"Losing his marbles" strikes me as an apt description of what we are seeing more frequently in his behaviour - lashing out at anybody who disagrees with him.
https://nationalpost.com/opinion/colby-cosh-trudeau-and-the-gang-of-six-a-pm-undone-by-his-own-handiwork
Colby Cosh: Trudeau and the Gang of Six: A PM undone by his own handiwork
Colby Cosh June 13, 2019 10:05 AM EDT
There’s almost no other way to put it: the prime minister seems to be losing his marbles. On Monday, the premiers of five provinces and the Northwest Territories sent him a polite, conventional open letter raising familiar concerns with the Liberal government’s resource bills C-69 (which creates a new regime for federal review of big infrastructure projects) and C-48 (the ban on oil tanker traffic along most of B.C.’s coast).
The premiers, who included the three Prairie conservatives, Ontario’s Doug Ford, and New Brunswick’s Blaine Higgs, didn’t say anything you haven’t heard before. They claimed that C-69 is a “reform” that makes things worse for megaproject investors, who are already shying away from Canada, and that as passed by the House of Commons it tramples provincial responsibility for resource development. The tanker ban, they added, is just the putrid icing on the toxic C-69 cake.
There is some firm language in the premiers’ letter. They warn that “The federal government must recognize the exclusive role provinces and territories have over the management of our non-renewable natural resource development or risk creating a Constitutional crisis.” C-48 in particular, they say, “will have detrimental effects on national unity.”
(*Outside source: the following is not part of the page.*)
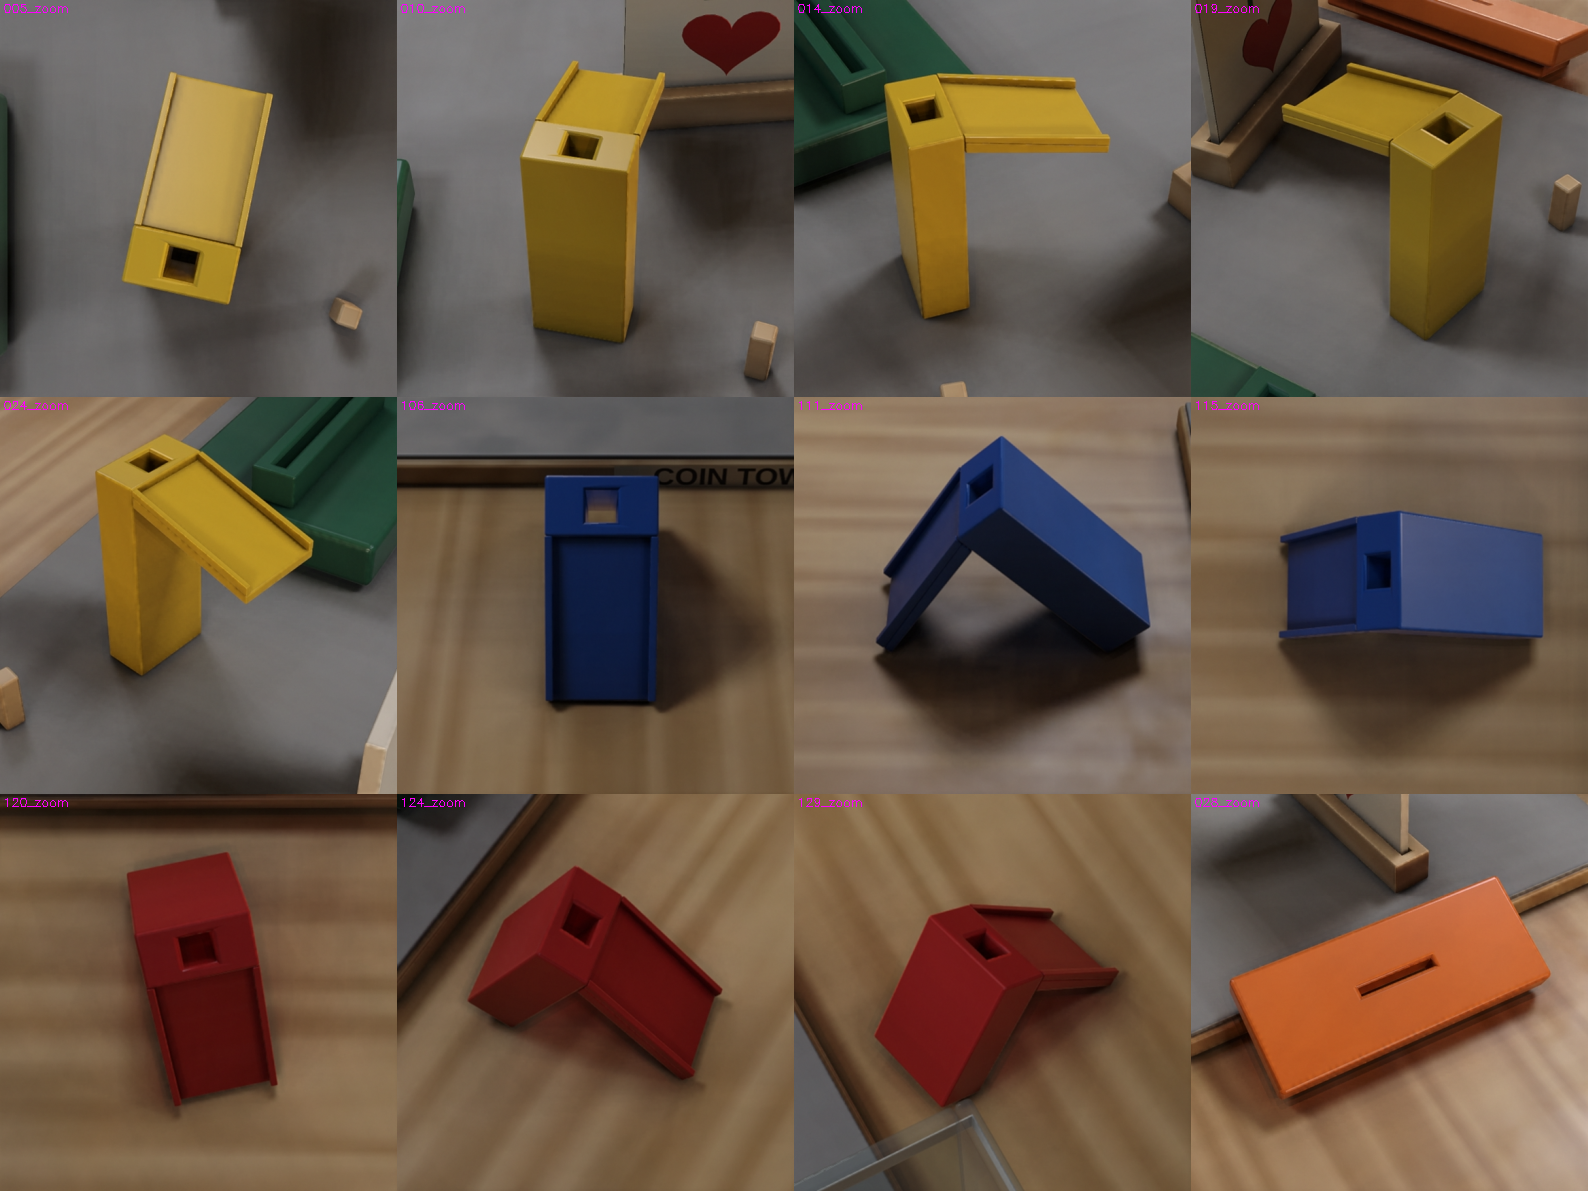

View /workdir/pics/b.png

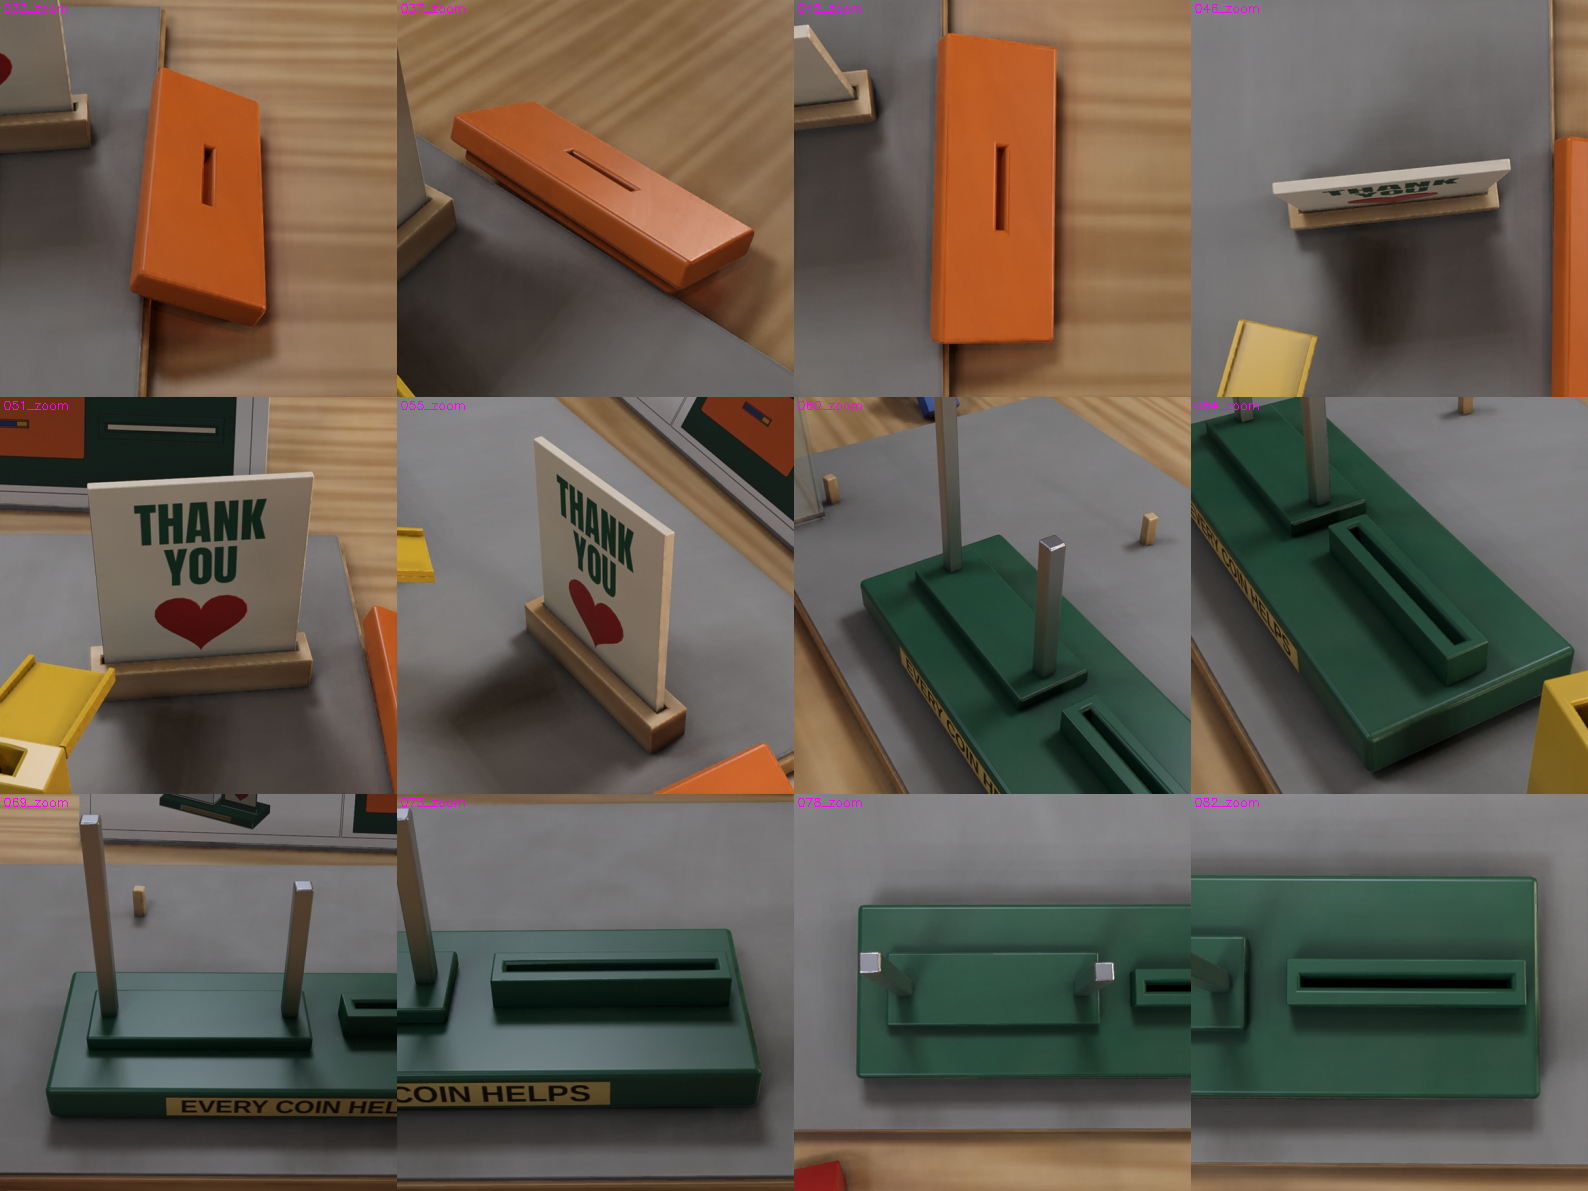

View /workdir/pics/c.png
This does not seem like an especially outrageous warning to deliver. Canada is, the last time anyone checked, a federation. Because Ford’s name is on the letter, the signatories represent more than half the country’s population, and in particular the interest of that half in resource revenue and jobs. The tanker ban, almost by definition, sacrifices the general welfare of a resource-reliant national economy and federal treasury for the perceived protection of one thinly populated region. That may be a worthwhile tradeoff on utilitarian grounds, but from a national unity standpoint it is inescapably what it is: a choice between what two different groups of Canadians want.
But for some reason, as my colleagues Don Braid and Matt Gurney have described, the PM went kinda bananas, calling the signers of the letter “absolutely irresponsible” and accusing them of “threatening national unity” by pointing out the disunifying nature of the Liberal bills. Trudeau added that “Anyone who wants to be prime minister, like Andrew Scheer, needs to condemn those attacks on national unity.”
Trudeau seems to have decided that “attacks on national unity,” which consisted entirely of speaking in its defence, were a promising wedge issue. The “Will X at long last rise to his feet and denounce Y?” rhetorical trope is usually reserved for situations in which Y is some hate group or nefarious cult, and maybe that is how Trudeau regards the gang of six letter-signers.
Yet their offensive epistle actually endorses the Senate’s amended version of C-69 and begs for it to be adopted. You’ll recall that after hearing its own evidence on the impact of the bill, the Senate split up into its Conservative and “Independent” camps, returned with separate lists of legislative improvements, and found that they matched almost perfectly. They were, with relative ease, able to reach agreement on a sober second version of the bill to send back to the House.
Is the Senate also to be considered an attacker of national unity? Even in its primordial 1867 state, that chamber is intended to be a place where provincial and regional interests receive special care. (Again: Canada - it’s a federation!) Then, at a later point in Canadian history, the institution found its most radical reviser, a certain Rt. Hon. J.P.J. Trudeau. This obscure Canadian historical figure tried to increase the diminishing prestige of the Senate by making new appointments independent of the PMO and by disconnecting the Liberal Senate caucus from its brethren in the House.
The hard work done by the Senate on C-69 and its relatively aggressive advocacy for revision of C-69 is entirely a product of these changes. The detached Independent senators took Trudeau at his word, behaved independently and, lo and behold, found that they agreed with the Conservatives on a buncha stuff. Now Conservative premiers are praising the Senate’s craftsmanship. And Trudeau has no more intelligent or strategic reaction than a sloppy, goofy rant about unity?
Frankly, from an admittedly less-than-ideal Alberta perspective, passing the revised C-69 and C-48 together looks like it might be a good recipe for Trudeau. The letter, while grumbling about the tanker ban, practically invites this approach. When it comes time to campaign in a few months, the PM could take credit for the work of his Senate, pat himself on the back for responding to the concerns of the premiers, and boast to eco-sensitive voters that he was able to go ahead with core protection for the allegedly vulnerable B.C. coast.
Instead he is indulging in warlike off-the-cuff talk that can only attract continued sarcastic remarks about his sunny ways. Hey, I was never a big fan of the idea of a “sunny” Liberal prime minister either, but I cannot say I enjoy the spectacle of a paranoid and unhinged one.